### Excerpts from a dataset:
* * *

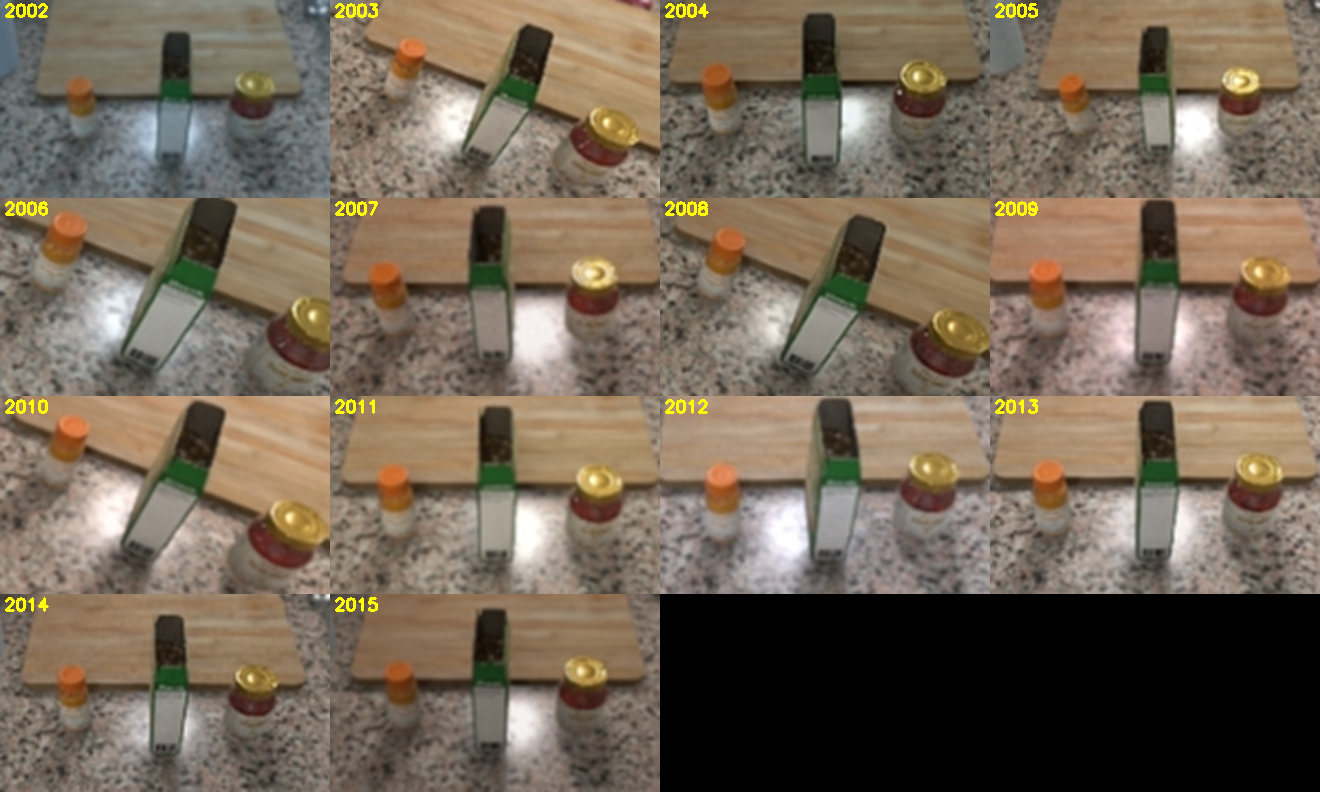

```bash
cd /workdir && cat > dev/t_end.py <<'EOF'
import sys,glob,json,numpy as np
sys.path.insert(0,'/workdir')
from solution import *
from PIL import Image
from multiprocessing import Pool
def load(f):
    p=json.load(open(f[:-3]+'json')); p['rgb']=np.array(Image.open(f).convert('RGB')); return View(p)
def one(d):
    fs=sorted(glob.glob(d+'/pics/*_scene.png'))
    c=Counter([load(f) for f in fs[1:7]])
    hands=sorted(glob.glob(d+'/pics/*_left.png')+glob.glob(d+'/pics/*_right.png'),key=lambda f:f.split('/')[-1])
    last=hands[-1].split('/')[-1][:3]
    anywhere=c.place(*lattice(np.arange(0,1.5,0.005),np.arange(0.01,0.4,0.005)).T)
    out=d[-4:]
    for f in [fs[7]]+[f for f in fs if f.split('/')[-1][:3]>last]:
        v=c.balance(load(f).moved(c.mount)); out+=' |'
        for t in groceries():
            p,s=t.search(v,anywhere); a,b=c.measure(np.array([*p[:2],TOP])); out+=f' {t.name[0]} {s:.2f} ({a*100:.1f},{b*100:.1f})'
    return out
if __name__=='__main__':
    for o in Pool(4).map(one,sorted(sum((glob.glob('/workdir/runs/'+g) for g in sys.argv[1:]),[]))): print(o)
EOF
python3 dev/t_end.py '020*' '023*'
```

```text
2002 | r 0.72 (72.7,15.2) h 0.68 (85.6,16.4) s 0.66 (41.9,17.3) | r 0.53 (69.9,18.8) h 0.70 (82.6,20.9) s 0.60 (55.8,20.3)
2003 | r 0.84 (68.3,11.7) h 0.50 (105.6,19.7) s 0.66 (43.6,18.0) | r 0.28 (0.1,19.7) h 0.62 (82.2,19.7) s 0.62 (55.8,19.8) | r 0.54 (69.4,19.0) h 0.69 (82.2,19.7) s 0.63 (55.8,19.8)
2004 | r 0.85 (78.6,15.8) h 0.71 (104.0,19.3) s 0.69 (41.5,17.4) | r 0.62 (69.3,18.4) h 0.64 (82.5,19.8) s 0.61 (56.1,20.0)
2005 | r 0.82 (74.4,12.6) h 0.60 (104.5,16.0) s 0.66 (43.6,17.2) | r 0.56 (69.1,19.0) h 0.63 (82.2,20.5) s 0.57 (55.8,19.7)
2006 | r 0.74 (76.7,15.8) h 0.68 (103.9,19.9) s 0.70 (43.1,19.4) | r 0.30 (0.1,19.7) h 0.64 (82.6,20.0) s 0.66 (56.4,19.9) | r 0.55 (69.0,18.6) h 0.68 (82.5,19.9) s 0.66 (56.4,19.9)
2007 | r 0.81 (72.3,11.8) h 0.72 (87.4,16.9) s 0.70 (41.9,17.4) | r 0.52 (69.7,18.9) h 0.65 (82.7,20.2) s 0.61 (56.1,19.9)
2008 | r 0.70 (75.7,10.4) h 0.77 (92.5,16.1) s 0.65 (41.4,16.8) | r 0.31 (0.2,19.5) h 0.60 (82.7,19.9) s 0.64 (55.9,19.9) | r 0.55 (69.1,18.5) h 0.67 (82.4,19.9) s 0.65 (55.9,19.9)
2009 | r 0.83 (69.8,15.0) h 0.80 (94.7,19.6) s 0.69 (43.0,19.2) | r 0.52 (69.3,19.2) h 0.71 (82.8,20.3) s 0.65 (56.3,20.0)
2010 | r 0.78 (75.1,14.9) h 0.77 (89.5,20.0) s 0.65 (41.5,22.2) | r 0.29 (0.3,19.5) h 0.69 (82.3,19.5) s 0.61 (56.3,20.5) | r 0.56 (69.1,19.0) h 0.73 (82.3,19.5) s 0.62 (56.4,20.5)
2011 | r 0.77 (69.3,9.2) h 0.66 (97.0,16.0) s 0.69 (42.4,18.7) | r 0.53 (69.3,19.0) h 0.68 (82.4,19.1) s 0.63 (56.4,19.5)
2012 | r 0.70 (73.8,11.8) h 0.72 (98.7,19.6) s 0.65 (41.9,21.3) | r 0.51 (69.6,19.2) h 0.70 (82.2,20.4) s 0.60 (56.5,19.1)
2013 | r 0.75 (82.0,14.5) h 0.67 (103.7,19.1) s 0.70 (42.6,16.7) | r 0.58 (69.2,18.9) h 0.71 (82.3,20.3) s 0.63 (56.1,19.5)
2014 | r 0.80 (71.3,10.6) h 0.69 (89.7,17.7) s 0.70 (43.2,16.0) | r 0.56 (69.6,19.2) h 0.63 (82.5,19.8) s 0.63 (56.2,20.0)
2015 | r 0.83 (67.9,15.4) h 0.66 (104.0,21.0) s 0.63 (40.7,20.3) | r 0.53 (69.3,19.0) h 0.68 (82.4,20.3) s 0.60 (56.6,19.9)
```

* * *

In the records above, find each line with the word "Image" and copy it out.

from PIL import Image
    p=json.load(open(f[:-3]+'json')); p['rgb']=np.array(Image.open(f).convert('RGB')); return View(p)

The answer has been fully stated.